Kepala Bank Indonesia Perwakilan Kepri Berganti

Berita Terkait

Fadjar Majardi yang menerima tongkat (kiri) berjabat tangan dengan Gusti Raizal Eka Putera.
foto: batampos.co.id / cecep mulyana

batampos.co.id – Tongkat kepemimpinan Bank Indonesia (BI) Perwakilan Kepri resmi berganti. Sekarang Kepala BI Perwakilan Kepri dijabat oleh Fadjar Majardi yang menerima tongkat komando dari pimpinan sebelumnya, Gusti Raizal Eka Putera.

Serah terima jabatan disaksikan oleh Deputi Gubernur Bank Indonesia (BI), Rosmaya Hadi. Ia mengatakan bahwa tugas Fadjar adalah membawa pertumbuhan ekonomi Kepri berada di atas pertumbuhan ekonomi nasional.

“Pertumbuhan ekonomi di Kepri adalah jangan sampai dibawah nasional. Jadi baik itu pertumbuhan atau inflasi harus terjaga,” kata Rosmaya di Gedung BI Perwakilan Kepri, Jumat (22/3).

Saat ini, pertumbuhan ekonomi nasional ada di kisaran lima persen. Maka target Fadjar adalah meningkatkan pertumbuhan ekonomi diatas level tersebut. Rosmaya mengatakan ada sejumlah sektor yang saat ini berperan penting dalam perekonomian Kepri, sehingga harus digarap demi mewujudkan pertumbuhan ekonomi yang tinggi.

“Saya sampaikan persoalan current acount defisit (CAD) ditangani lewat sektor pariwisata. Kemudian sektor riil seperti UKM dikembangkan agar bisa berdagang dengan dunia luar,” katanya.

Sedangkan Gusti Raizal Eka Putera akan menempuh pendidikan baru untuk promosi jabatannya. “Pak Gusti disekolahkan lebih tinggi jabatannya. Sehingga nanti akan menjabat di Departemen Regional BI,” ucapnya.

Departemen Regional ini merupakan departemen di BI yang memiliki tugas supervisi seluruh kantor perwakilan BI di 46 provinsi di Indonesia.

“Pak Fadjar, tolong digerakkan di Bintan, Camp Vietnam juga Anambas.
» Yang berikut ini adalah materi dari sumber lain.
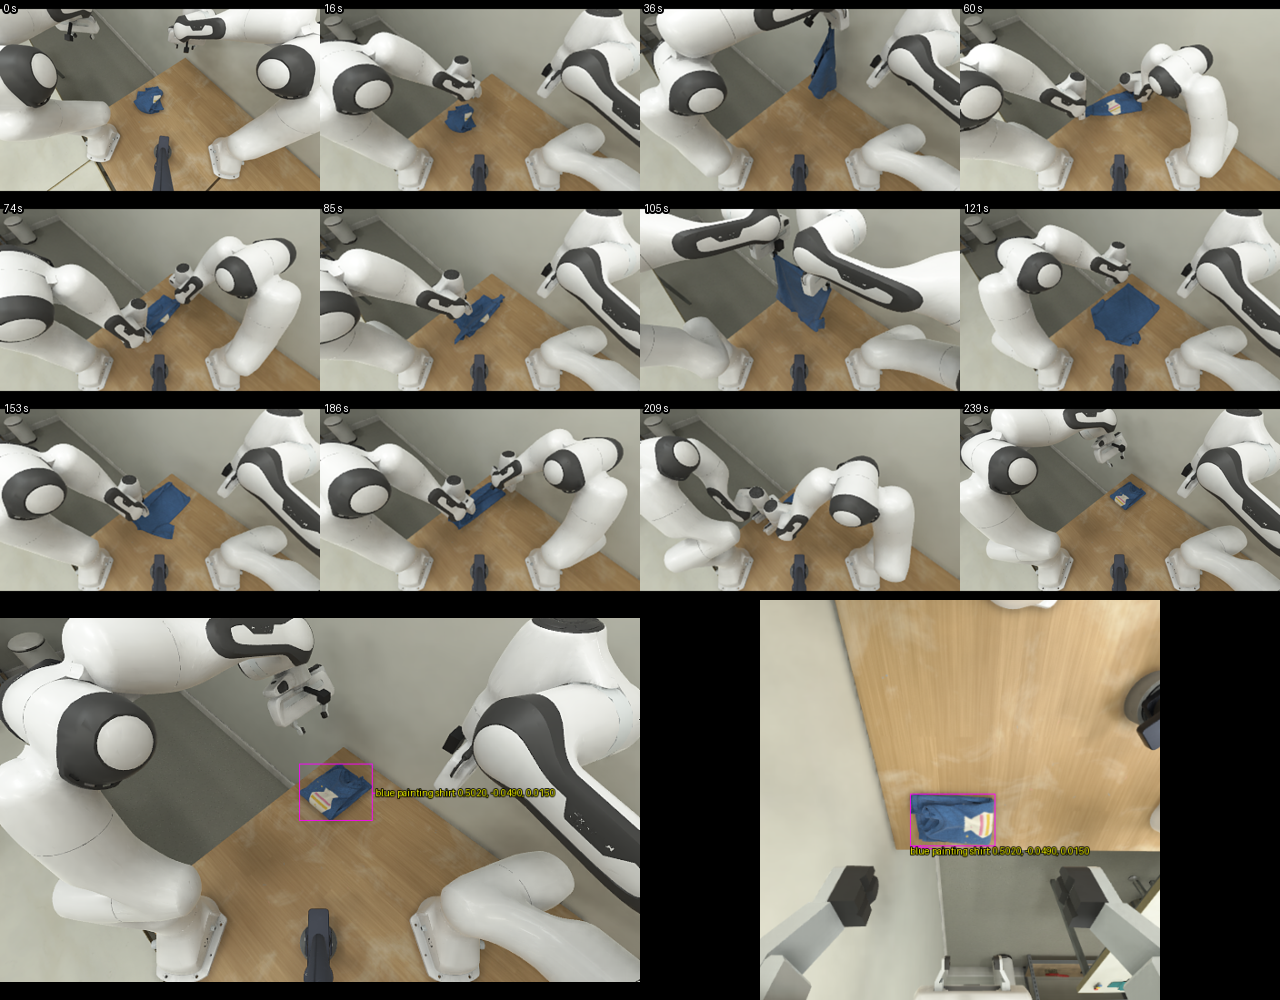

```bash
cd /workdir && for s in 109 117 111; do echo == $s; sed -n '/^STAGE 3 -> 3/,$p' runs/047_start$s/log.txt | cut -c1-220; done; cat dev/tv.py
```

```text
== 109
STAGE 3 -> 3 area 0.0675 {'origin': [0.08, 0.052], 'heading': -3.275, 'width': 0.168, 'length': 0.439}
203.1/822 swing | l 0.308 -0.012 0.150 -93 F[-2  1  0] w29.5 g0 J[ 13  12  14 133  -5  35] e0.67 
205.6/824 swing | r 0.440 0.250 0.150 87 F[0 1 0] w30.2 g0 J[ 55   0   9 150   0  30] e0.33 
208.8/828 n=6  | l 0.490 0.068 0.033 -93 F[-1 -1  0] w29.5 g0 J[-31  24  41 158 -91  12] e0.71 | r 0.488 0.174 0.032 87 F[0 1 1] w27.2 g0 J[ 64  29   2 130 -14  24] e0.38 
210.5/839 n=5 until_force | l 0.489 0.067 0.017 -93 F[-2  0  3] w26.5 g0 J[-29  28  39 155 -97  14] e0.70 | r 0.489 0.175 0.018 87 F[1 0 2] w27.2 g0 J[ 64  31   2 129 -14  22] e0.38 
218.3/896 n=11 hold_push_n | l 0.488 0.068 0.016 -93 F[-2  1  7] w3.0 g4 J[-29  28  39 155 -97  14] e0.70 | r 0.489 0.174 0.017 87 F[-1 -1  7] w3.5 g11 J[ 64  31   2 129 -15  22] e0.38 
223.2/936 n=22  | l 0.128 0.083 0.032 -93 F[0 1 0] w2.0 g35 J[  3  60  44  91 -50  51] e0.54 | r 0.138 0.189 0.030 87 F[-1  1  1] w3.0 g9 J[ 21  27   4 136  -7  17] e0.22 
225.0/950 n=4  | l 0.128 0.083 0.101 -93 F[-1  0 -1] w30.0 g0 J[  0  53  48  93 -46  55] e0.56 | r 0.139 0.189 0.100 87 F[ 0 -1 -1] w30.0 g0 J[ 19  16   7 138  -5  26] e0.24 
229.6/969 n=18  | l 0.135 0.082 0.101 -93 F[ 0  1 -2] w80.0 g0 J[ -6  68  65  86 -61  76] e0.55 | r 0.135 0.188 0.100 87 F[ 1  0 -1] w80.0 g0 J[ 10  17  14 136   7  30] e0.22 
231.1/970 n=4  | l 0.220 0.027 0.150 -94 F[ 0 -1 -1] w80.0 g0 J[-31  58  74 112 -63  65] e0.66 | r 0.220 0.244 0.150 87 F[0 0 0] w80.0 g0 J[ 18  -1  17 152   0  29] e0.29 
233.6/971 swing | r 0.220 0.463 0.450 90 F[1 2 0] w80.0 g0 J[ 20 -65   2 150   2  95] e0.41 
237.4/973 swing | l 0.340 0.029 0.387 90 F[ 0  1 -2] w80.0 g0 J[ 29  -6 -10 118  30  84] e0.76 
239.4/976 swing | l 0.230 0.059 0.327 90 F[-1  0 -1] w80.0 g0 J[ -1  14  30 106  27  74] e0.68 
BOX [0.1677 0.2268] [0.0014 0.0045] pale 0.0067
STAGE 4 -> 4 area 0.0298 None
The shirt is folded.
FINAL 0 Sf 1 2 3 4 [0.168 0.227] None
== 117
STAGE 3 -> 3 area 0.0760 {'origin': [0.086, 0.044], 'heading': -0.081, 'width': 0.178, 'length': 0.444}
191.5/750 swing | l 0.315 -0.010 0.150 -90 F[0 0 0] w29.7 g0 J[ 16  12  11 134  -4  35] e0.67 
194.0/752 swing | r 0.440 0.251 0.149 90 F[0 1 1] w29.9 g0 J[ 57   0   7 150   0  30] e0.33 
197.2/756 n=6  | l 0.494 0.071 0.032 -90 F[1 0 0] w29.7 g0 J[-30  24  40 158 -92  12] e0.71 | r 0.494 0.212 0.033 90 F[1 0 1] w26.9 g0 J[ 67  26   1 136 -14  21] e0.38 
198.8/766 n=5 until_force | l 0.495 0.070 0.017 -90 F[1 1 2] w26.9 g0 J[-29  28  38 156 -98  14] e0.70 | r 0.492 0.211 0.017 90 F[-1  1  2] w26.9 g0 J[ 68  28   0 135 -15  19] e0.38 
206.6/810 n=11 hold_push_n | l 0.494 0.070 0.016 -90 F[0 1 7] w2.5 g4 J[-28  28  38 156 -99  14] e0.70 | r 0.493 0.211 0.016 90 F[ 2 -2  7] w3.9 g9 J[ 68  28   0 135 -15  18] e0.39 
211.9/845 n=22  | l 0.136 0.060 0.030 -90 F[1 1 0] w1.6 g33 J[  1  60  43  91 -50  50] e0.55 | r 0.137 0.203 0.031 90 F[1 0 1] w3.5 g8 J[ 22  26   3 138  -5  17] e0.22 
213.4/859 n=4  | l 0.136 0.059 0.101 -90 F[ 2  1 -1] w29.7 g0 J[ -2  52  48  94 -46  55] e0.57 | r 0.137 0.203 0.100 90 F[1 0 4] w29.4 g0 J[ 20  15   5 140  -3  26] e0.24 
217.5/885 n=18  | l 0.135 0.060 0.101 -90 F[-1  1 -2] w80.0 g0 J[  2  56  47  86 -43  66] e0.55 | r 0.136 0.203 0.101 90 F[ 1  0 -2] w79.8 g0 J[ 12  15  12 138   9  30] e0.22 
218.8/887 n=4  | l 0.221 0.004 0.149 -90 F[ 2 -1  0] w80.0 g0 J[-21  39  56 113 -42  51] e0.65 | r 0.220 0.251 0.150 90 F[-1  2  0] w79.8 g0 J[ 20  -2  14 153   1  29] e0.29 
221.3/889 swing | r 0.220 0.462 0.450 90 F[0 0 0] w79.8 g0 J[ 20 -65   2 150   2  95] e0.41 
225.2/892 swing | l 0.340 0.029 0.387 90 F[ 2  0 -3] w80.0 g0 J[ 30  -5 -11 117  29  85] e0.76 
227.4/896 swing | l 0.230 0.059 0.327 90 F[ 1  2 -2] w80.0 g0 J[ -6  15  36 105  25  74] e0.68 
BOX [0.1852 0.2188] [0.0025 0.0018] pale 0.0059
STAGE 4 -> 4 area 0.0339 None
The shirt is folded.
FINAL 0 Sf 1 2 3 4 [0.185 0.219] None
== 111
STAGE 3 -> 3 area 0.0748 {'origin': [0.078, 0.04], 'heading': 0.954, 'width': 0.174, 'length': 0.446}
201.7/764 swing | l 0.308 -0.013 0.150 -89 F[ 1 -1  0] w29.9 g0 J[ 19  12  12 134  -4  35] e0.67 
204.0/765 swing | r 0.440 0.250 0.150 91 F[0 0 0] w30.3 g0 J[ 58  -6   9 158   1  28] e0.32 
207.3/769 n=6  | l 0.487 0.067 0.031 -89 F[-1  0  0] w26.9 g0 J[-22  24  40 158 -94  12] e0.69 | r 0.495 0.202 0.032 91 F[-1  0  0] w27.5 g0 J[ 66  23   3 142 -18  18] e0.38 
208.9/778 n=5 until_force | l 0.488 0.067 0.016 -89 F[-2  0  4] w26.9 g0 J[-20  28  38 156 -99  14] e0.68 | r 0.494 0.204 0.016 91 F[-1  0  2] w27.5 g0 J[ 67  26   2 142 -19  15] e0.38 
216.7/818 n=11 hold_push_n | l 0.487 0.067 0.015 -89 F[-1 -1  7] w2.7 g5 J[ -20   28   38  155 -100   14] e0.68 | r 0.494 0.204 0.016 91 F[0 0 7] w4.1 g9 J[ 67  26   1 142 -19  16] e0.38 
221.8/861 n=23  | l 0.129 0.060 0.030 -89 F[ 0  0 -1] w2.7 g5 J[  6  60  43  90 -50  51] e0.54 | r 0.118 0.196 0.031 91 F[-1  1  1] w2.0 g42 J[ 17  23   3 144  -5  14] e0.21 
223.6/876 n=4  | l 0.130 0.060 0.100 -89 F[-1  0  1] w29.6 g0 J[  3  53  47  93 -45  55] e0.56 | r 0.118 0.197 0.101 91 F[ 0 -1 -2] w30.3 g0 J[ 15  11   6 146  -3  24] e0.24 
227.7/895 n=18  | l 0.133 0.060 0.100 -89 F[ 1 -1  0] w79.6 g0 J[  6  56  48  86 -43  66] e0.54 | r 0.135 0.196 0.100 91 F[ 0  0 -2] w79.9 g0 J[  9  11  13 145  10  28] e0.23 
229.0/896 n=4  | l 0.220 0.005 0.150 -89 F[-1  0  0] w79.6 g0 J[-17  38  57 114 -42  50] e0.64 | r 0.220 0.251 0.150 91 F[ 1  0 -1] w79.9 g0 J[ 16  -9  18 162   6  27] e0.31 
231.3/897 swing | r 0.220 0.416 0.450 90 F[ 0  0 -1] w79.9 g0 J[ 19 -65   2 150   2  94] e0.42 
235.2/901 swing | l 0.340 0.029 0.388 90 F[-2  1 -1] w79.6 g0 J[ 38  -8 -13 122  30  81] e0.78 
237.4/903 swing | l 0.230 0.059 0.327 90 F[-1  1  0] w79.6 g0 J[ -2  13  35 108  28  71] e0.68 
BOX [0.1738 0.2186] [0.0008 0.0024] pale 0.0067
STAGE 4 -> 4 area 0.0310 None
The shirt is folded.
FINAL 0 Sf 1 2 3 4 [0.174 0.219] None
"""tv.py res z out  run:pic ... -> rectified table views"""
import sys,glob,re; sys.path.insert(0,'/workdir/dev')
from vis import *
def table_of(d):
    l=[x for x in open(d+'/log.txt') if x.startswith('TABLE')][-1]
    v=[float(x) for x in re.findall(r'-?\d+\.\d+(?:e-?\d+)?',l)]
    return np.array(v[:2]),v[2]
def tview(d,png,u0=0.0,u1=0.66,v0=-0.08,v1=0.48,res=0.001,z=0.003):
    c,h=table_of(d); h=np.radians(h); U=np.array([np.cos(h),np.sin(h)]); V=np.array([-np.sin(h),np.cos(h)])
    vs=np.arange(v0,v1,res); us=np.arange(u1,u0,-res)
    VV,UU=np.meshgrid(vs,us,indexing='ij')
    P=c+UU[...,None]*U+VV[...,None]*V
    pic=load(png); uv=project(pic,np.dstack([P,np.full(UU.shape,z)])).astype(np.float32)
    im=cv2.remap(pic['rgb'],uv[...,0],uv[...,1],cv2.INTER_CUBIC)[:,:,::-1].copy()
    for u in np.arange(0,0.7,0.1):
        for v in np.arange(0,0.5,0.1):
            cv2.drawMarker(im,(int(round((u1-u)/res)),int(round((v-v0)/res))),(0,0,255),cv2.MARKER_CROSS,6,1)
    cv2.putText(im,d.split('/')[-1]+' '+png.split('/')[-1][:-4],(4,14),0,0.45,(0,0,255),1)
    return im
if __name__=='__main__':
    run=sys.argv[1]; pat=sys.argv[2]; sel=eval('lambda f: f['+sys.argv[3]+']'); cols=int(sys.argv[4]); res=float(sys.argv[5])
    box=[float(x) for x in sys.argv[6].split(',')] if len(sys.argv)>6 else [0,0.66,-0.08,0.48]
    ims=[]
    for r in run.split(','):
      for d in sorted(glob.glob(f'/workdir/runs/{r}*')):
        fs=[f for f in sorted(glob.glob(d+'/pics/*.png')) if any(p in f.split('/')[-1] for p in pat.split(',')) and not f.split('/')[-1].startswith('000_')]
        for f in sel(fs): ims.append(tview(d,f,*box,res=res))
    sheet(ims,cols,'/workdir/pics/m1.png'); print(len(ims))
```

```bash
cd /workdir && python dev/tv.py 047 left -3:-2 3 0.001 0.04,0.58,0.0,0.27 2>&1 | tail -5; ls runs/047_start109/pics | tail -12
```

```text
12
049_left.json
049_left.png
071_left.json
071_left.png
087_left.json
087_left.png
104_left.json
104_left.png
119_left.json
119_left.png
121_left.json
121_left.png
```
Silahkan didorong amenitas, aksesibilitas dan atraksinya,” pesan Rosmaya kepada Fadjar.

Diluar dari itu, BI Perwakilan Kepri juga dianggap telah sukses mengedarkan uang baru ke perbatasan lewat program BI Jangkau.

Sedangkan Kepala BI Perwakilan Kepri yang baru, Fadjar Majardi mengatakan tugas-tugasnya sudah ditetapkan, tapi ia perlu melihat dulu potensi-potensi yang dimiliki Kepri, khususnya di sektor pariwisata.

“Saya lihat dulu potensi-potensi yang bisa dilakukan mendorong ekonomi, baik dalam jangka pendek maupun jangka panjang,” ujarnya.

Potensi pariwisata Kepri sangat besar karena lokasi geografisnya yang berdekatan dengan Singapura.”Karakter turis disini itu beda dari di Bali. Mereka bisa datang berulang-ulang. Makanya kita akan coba bagaimana caranya perpanjang waktu tinggalnya,” jelasnya.

Ia meyakini jika sektor pariwisata diangkat, maka pertumbuhan ekonomi akan ikut meningkat.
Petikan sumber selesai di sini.